Thai ingredients and maternal health: Part 1 – tamarind and ginger

We all know that it’s important to pay attention to what you eat during pregnancy. What may be surprising though is what effects commonly used ingredients in Thai cooking can have for expecting mothers.

Tamarind

Tamarind

What is it

Even if you can’t identify tamarind, if you’ve lived in Thailand for any length of time you’ve almost certainly eaten it. The fruit, which grows in pods filled with sticky brown flesh, grows through much of Southeast Asia. Its powerfully sweet-tart flavor is understandably popular and shows up everywhere from pad thai noodles to satay sauces.

Why you should eat it

Tasty tamarind has a bunch of health benefits, especially for mothers-to-be. The fruit is surprisingly high in iron; one cup of pulp yields 12 percent of a woman’s daily requirements. Since pregnant women require extra iron to keep up with their increased blood flow, this is a big plus. Sufficient iron also reduces your chance of premature birth according to the American Pregnancy Association. There’s also some helpful niacin, as well as vitamins A and C. Plus, tamarind packs quite a bit of fiber, which helps ward off unnecessary weight gain.

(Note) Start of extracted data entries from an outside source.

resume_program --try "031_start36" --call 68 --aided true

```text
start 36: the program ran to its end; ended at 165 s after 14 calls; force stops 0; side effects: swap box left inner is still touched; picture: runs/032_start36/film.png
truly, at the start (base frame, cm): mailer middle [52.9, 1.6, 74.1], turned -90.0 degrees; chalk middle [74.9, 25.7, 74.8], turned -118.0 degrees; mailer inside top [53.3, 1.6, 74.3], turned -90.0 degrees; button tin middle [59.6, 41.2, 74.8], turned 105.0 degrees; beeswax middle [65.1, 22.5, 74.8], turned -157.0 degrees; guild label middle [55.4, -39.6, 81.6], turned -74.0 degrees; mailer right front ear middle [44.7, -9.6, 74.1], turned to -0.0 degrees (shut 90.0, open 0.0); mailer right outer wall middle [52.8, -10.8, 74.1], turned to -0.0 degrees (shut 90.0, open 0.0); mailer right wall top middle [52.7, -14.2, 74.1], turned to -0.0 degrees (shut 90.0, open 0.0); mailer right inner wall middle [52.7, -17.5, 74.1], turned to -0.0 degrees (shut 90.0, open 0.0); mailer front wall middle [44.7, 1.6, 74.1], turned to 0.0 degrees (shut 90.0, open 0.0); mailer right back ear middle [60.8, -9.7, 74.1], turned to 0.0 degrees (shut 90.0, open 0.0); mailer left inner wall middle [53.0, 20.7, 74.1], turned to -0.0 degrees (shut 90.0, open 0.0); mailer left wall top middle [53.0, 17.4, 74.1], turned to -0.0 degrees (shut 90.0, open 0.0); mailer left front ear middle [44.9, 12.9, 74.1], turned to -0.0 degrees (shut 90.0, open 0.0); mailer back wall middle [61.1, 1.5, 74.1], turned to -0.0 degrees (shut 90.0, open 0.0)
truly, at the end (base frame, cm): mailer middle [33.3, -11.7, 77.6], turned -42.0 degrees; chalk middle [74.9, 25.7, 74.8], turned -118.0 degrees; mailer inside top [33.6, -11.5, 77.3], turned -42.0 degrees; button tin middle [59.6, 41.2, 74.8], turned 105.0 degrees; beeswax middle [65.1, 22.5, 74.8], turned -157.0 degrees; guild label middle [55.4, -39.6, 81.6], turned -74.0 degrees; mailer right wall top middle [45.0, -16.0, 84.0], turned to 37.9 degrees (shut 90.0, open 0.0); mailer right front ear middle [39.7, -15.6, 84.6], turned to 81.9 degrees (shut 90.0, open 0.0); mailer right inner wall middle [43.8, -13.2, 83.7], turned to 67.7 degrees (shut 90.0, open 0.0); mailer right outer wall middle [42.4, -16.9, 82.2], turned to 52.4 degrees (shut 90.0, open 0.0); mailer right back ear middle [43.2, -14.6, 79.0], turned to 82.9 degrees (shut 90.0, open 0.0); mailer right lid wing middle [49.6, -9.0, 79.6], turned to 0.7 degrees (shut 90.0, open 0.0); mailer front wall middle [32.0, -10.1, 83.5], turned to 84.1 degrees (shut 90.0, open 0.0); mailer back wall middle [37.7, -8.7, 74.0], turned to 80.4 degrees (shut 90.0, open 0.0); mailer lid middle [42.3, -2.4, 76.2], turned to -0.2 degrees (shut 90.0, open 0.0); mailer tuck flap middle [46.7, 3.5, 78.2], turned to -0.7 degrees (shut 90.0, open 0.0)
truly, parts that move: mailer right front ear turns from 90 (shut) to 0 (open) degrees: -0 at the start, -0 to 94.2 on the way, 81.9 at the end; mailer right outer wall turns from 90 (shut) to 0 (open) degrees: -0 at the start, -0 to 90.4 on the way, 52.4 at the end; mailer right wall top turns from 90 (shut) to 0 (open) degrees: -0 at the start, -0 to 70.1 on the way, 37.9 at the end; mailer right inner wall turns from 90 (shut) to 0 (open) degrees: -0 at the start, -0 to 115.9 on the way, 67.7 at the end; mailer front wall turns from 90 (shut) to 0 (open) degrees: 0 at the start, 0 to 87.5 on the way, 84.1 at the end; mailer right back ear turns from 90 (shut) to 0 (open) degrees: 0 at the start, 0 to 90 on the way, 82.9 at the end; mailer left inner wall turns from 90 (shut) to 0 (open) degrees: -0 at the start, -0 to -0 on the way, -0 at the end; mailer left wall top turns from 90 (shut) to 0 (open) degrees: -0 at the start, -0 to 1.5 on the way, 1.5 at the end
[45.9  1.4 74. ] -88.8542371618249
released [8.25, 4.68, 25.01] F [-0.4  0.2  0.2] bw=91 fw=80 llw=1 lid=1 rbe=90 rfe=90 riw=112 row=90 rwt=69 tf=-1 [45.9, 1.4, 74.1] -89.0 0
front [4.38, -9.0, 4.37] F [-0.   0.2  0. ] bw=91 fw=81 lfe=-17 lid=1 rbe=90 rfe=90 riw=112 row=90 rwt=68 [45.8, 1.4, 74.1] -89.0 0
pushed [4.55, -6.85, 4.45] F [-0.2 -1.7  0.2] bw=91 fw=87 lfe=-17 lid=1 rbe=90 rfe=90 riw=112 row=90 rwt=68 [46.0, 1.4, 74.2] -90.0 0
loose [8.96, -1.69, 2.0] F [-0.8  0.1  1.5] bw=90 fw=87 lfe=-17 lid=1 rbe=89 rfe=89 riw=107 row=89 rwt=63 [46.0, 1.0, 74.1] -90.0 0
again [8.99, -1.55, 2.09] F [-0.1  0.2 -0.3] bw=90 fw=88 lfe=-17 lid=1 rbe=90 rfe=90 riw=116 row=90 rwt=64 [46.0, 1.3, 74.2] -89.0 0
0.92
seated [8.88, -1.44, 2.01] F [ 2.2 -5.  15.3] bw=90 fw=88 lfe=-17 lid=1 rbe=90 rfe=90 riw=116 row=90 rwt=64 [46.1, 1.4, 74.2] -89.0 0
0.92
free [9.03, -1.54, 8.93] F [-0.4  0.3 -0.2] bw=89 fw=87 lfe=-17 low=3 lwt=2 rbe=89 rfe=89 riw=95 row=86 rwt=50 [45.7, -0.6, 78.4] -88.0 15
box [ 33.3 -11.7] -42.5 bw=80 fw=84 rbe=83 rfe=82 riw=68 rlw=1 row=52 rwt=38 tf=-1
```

Tamarind’s uses during pregnancy go beyond ordinary nutrients though. It’s traditionally thought to help ease nausea, and is often used in Southeast Asia to help treat morning sickness. Also, all that fiber eases digestion and can help avoid constipation, a common and unfortunate side effect of pregnancy.

How to use it

The easiest way to use tamarind is to buy it as pulp. Simply pour boiling water over the pulp and allow it to soak for 10 minutes, then strain the mixture to remove the seeds and use the liquid in recipes. If you’ve already had your pad thai fix, try mixing tamarind, soy, and either brown or palm sugar into a glaze for grilled meats. Tamarind is also commonly sugared and eaten like candy in Thailand.

Ginger

Ginger

What is it

Ginger is a rhizome, part of the same plant family as turmeric and galangal, a common ingredient in curry pastes and tom yums. It appears in all sorts of forms of food and traditional homeopathic medicine throughout Asia.

Why you should eat it

Ginger has long been considered a sort of natural panacea in Asian lore. It’s reputed to have anti-inflammatory properties, boost digestion, and to help reduce nausea. As a result, expecting mothers often turn to ginger to relieve morning sickness and soothe stress. Some women even go so far as to take ginger supplements. While doctors generally agree that the amount of ginger found in food is fine, they’re more divided on the idea of concentrated supplements. To be on the safe side, try incorporating ginger into your diet naturally and steer clear of any extra.

How to use it

Ginger is not as common in Thai food as it is in Japanese or Chinese cuisines. Ginger can be pickled and served alongside sushi, added to a stir-fry, steeped in hot tea, candied and eaten as a snack, or pureed and added to baked goods. It’s good everywhere.